Accidents in 1954 The impression left in the minds of the public by widespread reporting of airline accidents, particularly in Britain, may well be that 1954 was "a bad year" from this viewpoint. Such an impression would, in our view, be false. According to our own provisional calculations, fatal accidents to scheduled passenger flights occurred at an average rate of once in 15 days in 1954; there were 24 accidents in which a total of 478 passengers lost their lives. During that same twelve-month period the airlines operated more than 180,000 flights daily and safely transported more than 58m passengers.

Growing Pains Not many years ago the airline industry was a promising but sickly infant which, financially speaking, needed pampering to keep it alive. Today the need for subsidy has been greatly reduced; in place of the infant we find a still more promising and healthier-looking youth - but one liable to outgrow his strength. The airline business, more than any other, is based on optimistic planning - on the assumption that more passengers will be carried next year, and still more the year after. This expansion is not achieved without effort, though it is all too easily taken for granted. Airlines can be sure of attracting more passengers only by offering more frequent, more comfortable, faster and - above all - cheaper services.

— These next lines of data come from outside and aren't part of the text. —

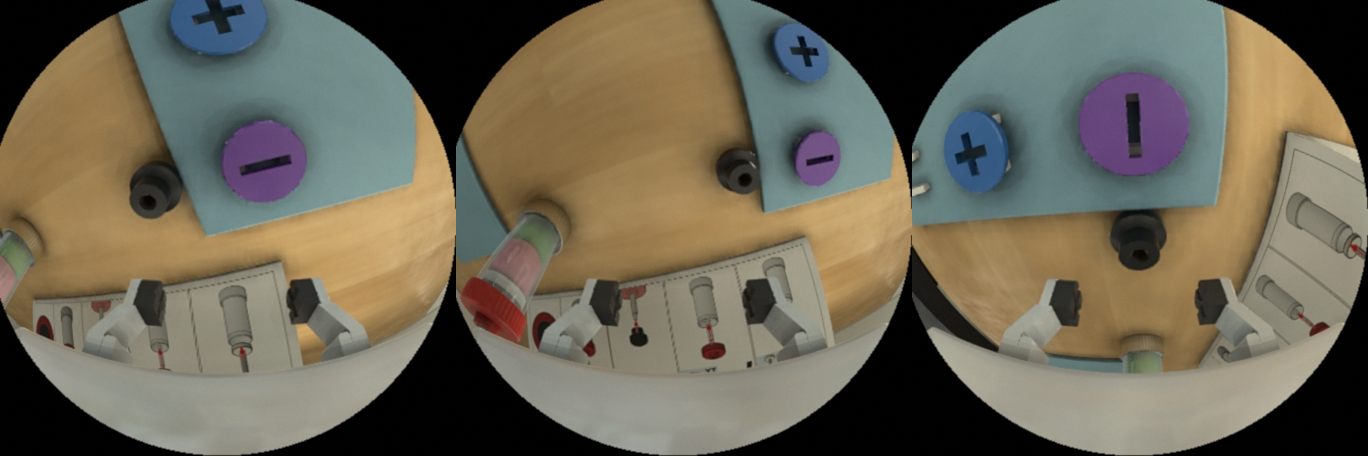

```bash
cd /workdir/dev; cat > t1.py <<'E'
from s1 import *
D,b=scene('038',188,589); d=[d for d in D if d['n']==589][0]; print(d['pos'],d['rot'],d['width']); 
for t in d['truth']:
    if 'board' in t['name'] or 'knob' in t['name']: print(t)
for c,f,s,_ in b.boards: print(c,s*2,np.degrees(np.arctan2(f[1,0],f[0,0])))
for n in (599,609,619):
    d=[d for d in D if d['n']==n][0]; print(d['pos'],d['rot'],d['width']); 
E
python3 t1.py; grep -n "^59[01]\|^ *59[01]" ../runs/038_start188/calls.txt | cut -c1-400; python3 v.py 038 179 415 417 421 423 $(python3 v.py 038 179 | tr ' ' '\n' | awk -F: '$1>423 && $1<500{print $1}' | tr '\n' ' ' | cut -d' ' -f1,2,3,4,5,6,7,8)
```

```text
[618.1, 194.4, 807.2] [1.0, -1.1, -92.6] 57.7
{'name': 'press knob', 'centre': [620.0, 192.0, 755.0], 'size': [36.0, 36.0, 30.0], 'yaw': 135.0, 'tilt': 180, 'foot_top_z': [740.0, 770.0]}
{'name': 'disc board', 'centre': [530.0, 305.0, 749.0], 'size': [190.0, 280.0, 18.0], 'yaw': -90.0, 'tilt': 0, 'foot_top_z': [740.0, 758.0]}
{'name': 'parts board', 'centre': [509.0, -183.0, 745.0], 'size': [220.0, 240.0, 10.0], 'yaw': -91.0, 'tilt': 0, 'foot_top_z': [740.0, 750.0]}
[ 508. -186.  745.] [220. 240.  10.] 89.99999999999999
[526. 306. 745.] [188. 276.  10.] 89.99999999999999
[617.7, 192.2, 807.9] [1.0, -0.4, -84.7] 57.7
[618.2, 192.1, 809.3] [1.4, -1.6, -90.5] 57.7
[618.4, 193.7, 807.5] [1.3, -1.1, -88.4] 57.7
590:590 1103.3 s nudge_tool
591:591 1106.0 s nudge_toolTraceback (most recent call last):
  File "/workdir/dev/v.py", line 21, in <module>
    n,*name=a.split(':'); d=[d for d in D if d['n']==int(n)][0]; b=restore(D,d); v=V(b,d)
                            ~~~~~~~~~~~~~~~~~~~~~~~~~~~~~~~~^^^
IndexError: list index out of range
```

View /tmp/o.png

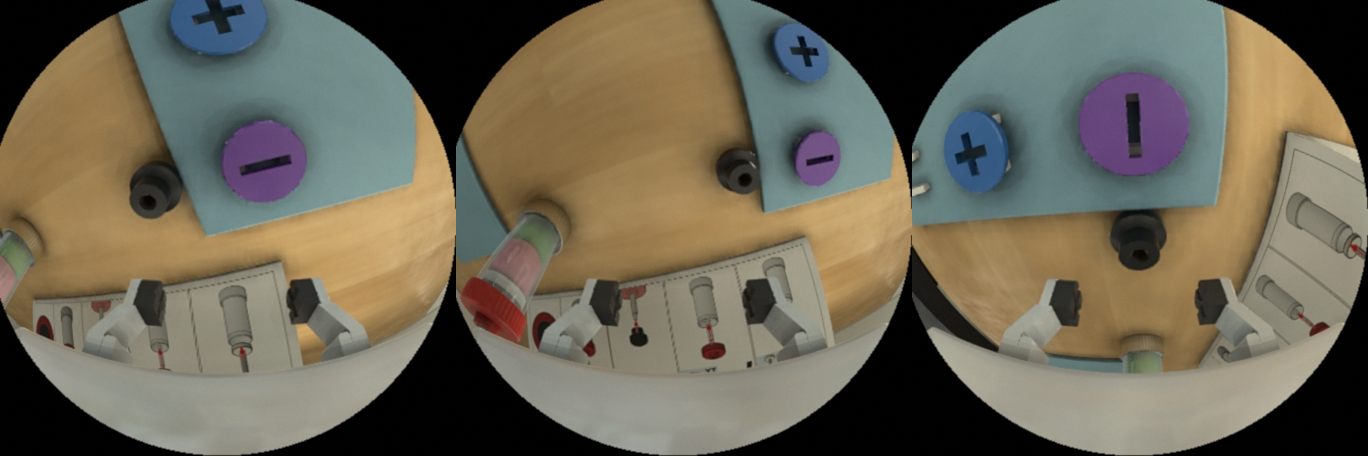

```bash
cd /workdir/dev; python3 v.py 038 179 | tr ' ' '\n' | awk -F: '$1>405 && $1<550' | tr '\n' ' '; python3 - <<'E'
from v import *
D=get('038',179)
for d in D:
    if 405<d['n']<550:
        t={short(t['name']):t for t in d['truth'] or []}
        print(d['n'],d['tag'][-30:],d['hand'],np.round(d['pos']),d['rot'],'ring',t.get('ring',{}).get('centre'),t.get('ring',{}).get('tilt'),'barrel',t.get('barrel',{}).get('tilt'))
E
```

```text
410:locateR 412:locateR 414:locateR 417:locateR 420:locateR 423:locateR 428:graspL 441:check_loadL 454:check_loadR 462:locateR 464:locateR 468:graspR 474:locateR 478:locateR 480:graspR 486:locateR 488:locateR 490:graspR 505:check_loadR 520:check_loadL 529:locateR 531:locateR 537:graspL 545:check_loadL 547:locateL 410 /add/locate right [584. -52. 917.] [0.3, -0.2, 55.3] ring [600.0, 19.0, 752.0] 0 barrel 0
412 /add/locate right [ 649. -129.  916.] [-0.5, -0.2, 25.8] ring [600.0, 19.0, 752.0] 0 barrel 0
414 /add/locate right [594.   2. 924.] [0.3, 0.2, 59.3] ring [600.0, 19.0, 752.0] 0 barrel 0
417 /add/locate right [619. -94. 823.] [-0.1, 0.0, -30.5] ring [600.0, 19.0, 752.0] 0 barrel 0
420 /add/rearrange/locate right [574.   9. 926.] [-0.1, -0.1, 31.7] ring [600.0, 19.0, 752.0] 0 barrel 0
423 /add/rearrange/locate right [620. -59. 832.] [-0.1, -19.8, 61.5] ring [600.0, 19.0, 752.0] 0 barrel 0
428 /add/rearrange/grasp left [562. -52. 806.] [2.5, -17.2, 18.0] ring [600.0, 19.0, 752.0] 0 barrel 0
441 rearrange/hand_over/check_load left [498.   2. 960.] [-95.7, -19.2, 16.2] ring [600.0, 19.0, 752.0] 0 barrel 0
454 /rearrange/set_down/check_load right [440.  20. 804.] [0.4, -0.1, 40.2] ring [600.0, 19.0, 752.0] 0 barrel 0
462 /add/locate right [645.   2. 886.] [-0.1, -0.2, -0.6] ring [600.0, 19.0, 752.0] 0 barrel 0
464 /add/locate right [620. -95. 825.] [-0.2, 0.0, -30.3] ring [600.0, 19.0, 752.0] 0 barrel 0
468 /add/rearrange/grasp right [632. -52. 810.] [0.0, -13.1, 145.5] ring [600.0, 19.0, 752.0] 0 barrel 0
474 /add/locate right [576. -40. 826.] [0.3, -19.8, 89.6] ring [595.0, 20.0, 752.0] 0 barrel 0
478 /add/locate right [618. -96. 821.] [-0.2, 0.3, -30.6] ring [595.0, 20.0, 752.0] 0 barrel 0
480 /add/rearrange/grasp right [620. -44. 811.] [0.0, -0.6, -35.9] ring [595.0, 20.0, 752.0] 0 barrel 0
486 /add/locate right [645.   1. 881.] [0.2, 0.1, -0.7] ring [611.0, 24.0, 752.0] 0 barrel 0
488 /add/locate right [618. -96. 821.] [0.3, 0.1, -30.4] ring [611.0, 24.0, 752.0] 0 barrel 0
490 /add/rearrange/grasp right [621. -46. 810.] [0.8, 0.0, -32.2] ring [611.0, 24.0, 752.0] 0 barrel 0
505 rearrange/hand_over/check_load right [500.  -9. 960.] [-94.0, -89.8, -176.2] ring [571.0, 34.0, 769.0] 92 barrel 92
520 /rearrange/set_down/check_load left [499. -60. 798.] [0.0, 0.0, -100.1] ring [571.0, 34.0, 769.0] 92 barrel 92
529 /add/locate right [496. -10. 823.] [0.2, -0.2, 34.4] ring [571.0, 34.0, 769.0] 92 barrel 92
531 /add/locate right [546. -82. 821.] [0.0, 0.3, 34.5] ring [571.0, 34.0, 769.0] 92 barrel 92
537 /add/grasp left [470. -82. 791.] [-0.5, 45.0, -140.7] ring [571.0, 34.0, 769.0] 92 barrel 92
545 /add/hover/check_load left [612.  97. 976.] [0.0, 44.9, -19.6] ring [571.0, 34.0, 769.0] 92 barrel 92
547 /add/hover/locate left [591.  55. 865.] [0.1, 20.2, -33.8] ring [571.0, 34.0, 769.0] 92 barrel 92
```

Now the SeaMaster Wholly new in concept is the Martin XP6M-1 SeaMaster four-jet flying-boat, designed primarily for minelaying and photographic reconnaissance with the U.S Navy. The turbojets, paired above the wing, are Allison J71s, probably of some 10,000 lb thrust apiece, augmented by afterburning for takeoff. Speeds of over 600 m.p.h. are possible, and normal cruising speed is quoted as 40,000ft. Mr. James H. Smith, Jr., Assistant Secretary of the Navy for Air, apparently had aircraft of the SeaMaster type in mind when he said recently: "With perhaps half a dozen seaplanes, a single tender, and a pair of tanker submarines, we could provide an integrated force that an enemy could not ignore."

Saucer Stopped The Avro "flying saucer" project is now known to have been abandoned, owing to the very heavy expense of developing the idea, coupled with the possibility that the final design would not represent any great improvement over conventional aircraft.